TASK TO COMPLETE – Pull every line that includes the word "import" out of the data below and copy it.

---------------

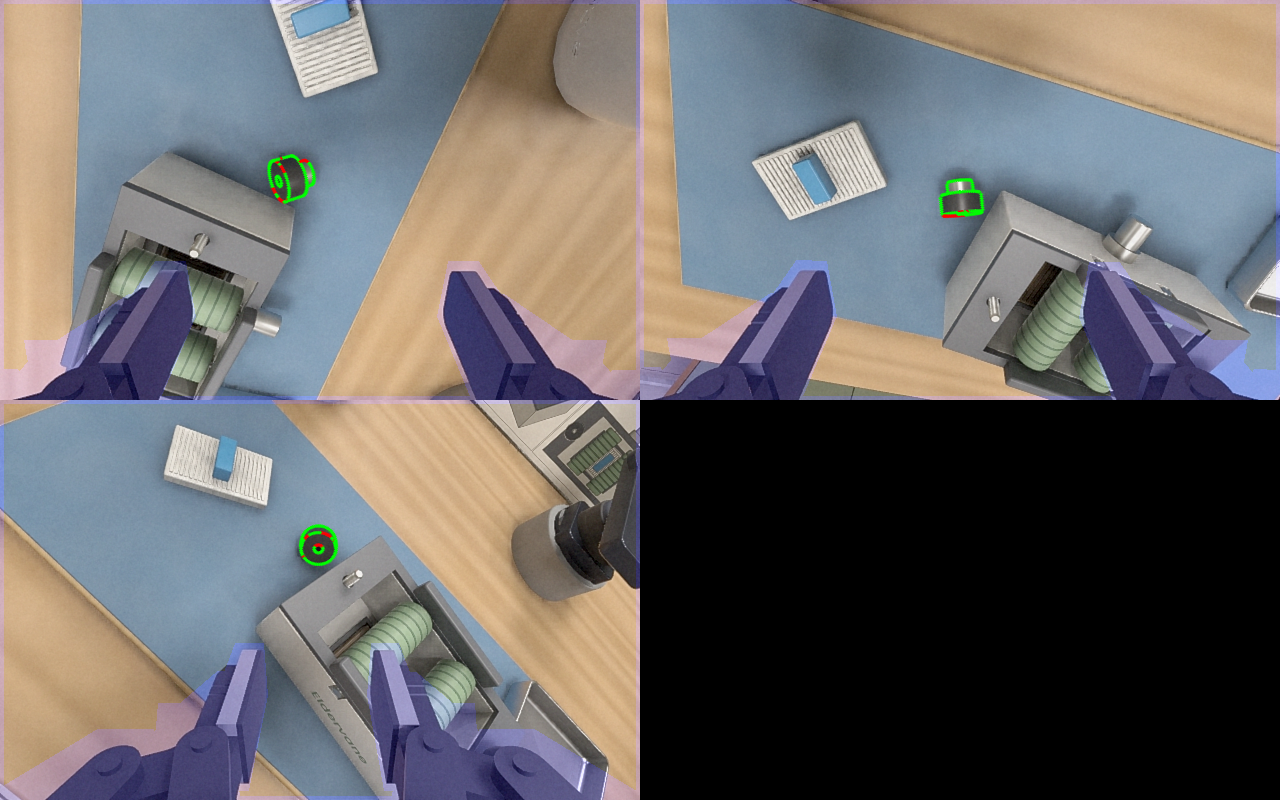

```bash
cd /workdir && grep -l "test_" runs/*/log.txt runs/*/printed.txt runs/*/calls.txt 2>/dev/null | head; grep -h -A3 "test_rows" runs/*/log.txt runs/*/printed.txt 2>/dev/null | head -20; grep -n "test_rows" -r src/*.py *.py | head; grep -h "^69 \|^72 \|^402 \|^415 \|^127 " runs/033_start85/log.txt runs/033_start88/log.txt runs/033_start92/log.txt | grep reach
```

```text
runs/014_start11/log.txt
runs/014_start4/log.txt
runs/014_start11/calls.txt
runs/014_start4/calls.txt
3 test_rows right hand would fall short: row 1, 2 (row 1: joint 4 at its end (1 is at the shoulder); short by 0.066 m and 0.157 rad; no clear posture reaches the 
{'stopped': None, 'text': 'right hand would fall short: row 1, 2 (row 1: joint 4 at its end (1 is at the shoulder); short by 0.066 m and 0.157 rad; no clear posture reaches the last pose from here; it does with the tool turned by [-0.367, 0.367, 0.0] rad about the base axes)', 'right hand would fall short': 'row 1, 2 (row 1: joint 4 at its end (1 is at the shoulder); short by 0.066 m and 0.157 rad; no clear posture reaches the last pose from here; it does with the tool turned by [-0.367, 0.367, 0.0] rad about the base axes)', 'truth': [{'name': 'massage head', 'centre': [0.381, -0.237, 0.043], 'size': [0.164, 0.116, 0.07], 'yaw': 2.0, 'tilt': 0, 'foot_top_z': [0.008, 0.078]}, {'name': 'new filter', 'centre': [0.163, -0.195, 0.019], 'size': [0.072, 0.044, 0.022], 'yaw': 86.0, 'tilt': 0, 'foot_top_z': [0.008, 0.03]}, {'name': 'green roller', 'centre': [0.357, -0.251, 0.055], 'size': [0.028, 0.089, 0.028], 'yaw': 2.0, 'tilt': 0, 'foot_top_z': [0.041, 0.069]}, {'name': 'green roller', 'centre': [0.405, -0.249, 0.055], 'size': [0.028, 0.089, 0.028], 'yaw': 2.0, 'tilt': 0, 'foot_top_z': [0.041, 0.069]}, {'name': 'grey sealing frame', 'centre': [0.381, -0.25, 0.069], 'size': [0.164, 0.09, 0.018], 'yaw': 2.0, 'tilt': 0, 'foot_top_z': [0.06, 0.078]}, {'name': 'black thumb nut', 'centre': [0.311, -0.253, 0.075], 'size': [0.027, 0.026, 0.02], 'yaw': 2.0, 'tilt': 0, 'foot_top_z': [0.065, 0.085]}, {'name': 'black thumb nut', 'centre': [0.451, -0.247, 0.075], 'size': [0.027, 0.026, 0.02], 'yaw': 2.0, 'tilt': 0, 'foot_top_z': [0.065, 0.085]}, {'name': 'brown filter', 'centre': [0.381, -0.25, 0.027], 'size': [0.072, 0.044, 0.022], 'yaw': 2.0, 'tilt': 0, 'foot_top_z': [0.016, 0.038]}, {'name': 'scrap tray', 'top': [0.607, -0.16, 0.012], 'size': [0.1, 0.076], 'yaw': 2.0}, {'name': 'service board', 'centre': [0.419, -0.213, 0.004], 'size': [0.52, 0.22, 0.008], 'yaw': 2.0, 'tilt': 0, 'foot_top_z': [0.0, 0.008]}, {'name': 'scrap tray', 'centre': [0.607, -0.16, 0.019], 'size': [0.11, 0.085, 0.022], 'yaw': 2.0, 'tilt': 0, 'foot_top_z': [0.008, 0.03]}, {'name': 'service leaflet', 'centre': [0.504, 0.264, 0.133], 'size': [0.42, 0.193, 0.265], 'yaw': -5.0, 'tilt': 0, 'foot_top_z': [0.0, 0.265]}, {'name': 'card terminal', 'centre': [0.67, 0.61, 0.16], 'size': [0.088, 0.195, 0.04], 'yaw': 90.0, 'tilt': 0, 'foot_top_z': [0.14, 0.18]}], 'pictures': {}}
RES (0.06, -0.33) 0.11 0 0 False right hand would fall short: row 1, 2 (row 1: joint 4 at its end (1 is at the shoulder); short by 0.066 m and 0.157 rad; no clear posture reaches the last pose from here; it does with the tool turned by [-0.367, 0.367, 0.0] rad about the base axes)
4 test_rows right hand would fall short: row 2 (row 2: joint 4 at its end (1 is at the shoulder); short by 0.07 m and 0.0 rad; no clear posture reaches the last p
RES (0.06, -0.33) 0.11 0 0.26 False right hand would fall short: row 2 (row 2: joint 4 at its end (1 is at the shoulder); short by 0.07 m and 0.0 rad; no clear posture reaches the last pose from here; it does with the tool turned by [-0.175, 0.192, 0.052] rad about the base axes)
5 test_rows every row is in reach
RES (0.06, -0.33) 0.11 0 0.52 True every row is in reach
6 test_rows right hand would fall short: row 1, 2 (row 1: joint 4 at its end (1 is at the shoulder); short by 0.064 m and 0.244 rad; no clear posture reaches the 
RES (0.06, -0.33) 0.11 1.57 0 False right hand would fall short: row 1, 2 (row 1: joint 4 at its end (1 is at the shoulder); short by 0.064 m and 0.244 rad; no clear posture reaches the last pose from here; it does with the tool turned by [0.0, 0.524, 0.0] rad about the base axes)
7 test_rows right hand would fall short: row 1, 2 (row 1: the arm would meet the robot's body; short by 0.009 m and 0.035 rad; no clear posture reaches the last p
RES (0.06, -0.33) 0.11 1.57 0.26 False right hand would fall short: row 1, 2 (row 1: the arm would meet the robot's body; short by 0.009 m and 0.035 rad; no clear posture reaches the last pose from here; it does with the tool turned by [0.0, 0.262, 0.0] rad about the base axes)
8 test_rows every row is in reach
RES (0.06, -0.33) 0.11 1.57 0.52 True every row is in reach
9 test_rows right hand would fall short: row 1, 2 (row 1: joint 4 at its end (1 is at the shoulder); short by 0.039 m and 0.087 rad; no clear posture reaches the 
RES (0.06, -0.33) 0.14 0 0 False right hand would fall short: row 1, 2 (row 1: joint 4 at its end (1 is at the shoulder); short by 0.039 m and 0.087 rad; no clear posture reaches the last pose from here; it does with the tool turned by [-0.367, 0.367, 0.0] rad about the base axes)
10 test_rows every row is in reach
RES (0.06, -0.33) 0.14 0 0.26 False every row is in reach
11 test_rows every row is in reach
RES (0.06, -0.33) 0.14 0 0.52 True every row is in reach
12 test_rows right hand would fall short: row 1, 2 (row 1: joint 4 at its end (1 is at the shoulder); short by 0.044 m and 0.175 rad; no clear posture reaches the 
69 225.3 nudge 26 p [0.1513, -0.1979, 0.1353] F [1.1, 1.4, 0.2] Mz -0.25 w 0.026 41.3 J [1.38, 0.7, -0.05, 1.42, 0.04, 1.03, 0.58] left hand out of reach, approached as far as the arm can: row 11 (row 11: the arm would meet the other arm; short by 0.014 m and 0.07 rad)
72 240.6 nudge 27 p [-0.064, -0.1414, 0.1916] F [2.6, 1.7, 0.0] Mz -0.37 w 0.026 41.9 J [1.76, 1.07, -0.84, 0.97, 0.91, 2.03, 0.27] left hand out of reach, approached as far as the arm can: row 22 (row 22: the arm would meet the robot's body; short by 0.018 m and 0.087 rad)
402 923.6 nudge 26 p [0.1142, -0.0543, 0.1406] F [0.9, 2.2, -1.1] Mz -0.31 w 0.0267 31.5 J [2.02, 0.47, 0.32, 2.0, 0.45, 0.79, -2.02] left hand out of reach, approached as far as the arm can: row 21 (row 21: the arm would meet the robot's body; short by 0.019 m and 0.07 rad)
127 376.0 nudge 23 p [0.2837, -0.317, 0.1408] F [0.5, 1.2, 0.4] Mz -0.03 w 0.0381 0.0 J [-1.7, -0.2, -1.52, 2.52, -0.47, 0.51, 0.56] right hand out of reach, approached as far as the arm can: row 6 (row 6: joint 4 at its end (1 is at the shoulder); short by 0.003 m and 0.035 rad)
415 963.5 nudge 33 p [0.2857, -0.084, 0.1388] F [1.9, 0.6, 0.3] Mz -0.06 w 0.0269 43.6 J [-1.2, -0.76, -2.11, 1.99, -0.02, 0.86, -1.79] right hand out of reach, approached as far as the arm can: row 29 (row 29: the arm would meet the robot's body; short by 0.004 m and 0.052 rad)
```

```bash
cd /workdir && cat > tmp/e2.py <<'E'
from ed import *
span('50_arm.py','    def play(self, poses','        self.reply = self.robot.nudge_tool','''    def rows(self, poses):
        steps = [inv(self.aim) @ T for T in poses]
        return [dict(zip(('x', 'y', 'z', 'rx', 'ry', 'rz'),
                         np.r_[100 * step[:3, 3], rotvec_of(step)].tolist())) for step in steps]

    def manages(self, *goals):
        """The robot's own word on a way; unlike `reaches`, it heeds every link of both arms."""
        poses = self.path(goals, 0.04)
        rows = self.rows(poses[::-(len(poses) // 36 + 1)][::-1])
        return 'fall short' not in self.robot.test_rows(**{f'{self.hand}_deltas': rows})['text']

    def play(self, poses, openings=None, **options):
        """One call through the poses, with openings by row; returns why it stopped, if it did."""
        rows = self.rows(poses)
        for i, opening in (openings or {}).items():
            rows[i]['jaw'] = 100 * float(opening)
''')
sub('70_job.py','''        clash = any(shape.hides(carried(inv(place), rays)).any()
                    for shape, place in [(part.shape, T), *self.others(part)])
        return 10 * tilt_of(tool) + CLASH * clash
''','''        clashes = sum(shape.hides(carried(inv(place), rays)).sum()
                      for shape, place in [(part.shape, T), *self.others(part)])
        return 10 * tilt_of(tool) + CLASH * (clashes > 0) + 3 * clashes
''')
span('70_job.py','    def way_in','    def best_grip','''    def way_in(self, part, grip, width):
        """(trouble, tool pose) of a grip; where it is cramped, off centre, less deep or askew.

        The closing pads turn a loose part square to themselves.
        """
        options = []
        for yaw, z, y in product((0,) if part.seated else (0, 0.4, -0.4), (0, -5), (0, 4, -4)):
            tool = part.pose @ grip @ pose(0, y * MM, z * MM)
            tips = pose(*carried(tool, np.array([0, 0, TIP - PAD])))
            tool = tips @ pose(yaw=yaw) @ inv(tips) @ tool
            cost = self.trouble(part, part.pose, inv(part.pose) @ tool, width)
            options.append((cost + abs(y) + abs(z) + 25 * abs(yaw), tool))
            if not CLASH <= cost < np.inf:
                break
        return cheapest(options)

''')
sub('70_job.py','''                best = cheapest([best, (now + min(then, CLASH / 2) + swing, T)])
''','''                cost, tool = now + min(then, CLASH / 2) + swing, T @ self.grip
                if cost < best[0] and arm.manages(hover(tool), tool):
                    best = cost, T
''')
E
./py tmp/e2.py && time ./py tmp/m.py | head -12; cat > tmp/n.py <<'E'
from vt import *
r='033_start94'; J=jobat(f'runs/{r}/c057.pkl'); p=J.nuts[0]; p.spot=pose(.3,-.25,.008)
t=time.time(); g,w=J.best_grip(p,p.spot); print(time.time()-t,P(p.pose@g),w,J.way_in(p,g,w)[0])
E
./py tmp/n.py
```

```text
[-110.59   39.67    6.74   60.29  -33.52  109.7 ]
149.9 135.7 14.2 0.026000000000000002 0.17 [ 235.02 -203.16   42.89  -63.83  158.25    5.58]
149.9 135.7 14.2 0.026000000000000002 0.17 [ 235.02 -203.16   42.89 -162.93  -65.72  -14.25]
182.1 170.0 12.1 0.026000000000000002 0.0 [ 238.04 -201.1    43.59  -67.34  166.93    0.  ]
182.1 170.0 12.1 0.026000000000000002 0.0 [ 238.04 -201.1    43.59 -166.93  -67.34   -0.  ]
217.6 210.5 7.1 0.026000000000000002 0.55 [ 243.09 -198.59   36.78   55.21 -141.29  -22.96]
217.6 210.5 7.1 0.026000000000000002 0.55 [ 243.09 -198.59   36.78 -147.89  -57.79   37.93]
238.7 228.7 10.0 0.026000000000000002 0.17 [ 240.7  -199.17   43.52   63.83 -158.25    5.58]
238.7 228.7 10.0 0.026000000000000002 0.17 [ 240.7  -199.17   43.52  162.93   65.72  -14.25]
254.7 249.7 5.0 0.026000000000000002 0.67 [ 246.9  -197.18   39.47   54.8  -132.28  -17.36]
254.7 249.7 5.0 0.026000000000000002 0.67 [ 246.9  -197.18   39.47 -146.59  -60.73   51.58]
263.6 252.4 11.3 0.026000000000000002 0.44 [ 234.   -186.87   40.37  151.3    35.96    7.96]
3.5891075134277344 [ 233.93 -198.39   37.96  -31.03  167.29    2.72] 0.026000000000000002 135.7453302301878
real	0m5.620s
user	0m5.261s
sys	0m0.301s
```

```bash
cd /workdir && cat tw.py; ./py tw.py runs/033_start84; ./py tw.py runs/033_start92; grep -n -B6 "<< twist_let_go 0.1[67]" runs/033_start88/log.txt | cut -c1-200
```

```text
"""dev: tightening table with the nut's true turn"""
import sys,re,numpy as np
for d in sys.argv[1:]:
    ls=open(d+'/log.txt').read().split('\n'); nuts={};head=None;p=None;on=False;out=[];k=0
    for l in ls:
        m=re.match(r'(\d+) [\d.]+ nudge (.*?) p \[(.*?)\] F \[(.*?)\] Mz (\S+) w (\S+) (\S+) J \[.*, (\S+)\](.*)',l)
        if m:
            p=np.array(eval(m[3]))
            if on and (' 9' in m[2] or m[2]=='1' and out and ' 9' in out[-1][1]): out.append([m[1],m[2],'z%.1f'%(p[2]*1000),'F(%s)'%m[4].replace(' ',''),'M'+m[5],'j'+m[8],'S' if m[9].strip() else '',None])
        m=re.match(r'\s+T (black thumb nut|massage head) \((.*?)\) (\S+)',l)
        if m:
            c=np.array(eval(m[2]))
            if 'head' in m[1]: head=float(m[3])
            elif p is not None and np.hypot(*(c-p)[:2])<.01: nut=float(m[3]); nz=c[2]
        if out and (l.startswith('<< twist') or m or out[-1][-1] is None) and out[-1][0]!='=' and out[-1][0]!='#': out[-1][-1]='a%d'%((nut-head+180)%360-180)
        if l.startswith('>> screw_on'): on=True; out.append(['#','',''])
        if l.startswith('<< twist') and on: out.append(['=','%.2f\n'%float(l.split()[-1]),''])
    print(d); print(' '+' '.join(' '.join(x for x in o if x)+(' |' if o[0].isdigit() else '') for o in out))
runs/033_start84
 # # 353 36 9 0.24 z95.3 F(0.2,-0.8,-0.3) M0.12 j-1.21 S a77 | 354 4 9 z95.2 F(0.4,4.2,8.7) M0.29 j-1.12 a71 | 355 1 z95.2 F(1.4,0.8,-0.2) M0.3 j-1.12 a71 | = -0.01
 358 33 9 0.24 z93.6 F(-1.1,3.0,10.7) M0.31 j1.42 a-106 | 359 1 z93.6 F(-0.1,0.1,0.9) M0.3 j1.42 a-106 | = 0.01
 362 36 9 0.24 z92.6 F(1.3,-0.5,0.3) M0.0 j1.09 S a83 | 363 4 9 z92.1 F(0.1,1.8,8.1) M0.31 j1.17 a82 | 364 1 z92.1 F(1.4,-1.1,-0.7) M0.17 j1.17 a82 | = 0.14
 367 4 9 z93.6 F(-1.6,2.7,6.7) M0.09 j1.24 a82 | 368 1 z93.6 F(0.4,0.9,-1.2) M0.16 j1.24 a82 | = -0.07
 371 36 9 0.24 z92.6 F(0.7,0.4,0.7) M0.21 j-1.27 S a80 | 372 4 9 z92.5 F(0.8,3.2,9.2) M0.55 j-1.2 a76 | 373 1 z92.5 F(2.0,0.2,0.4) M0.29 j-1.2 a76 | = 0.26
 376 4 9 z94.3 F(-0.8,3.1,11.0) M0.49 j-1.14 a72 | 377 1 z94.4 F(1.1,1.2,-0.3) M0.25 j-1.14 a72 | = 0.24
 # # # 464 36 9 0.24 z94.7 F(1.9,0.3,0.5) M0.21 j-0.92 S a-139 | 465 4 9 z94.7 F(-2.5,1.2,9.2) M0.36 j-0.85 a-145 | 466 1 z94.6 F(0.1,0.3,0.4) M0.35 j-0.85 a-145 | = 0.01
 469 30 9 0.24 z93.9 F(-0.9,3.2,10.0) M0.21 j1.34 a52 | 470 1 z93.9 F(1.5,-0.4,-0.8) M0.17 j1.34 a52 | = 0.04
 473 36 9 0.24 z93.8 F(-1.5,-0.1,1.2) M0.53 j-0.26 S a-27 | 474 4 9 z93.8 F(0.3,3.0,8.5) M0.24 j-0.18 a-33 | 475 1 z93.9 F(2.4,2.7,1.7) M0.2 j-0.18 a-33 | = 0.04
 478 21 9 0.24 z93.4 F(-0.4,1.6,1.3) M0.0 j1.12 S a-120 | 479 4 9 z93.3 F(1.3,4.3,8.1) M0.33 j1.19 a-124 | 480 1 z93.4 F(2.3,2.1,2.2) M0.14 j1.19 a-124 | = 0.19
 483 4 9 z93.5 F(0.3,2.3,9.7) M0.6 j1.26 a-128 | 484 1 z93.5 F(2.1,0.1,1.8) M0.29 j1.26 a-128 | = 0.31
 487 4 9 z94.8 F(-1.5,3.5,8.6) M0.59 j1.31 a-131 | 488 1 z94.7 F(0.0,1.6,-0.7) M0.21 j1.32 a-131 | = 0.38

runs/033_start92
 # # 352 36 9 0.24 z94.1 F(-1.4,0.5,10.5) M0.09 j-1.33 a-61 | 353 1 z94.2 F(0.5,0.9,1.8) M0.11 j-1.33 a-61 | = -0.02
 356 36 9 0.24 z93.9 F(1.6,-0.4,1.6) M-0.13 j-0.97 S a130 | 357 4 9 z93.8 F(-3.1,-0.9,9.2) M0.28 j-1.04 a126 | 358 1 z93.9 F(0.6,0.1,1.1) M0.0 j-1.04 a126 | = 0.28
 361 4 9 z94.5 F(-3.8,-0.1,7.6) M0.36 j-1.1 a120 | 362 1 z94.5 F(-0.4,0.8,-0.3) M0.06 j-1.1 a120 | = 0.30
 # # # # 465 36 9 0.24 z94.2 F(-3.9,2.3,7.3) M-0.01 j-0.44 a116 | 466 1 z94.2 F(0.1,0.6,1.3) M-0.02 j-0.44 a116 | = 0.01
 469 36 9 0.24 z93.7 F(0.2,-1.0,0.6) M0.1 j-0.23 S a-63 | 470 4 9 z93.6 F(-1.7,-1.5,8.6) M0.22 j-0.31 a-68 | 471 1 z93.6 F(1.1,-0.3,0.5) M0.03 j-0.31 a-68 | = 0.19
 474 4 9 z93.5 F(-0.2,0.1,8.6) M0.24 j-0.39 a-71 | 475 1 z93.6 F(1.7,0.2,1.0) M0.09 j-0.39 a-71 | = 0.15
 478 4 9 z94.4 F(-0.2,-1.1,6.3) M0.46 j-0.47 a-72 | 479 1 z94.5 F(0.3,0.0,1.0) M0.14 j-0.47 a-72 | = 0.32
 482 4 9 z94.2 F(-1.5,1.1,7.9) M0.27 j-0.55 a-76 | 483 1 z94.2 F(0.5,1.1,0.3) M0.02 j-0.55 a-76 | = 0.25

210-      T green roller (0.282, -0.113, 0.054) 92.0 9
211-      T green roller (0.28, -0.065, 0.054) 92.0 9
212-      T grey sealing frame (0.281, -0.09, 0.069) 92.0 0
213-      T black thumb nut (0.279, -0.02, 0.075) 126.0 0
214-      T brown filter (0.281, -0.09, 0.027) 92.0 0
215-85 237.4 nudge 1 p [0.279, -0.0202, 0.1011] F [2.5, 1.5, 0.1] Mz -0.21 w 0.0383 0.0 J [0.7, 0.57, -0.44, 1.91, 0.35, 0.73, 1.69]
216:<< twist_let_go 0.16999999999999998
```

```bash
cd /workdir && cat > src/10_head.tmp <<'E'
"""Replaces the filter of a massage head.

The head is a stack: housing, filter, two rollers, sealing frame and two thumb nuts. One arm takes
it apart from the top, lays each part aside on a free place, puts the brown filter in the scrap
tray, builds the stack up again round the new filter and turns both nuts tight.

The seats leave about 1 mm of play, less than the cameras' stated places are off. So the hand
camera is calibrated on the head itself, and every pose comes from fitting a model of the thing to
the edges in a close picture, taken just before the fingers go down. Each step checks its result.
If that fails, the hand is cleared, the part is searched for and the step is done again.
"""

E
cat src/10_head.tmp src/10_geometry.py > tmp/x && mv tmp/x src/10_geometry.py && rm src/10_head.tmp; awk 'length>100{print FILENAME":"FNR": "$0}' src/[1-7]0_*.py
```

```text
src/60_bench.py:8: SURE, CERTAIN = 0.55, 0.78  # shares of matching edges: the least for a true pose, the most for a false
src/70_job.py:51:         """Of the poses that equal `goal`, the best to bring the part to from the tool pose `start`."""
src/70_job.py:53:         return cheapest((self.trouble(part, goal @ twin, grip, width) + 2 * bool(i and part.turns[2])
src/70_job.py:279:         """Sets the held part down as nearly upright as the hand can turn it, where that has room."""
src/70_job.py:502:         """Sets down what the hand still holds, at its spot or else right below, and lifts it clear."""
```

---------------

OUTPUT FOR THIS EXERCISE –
from ed import *
from vt import *
import sys,re,numpy as np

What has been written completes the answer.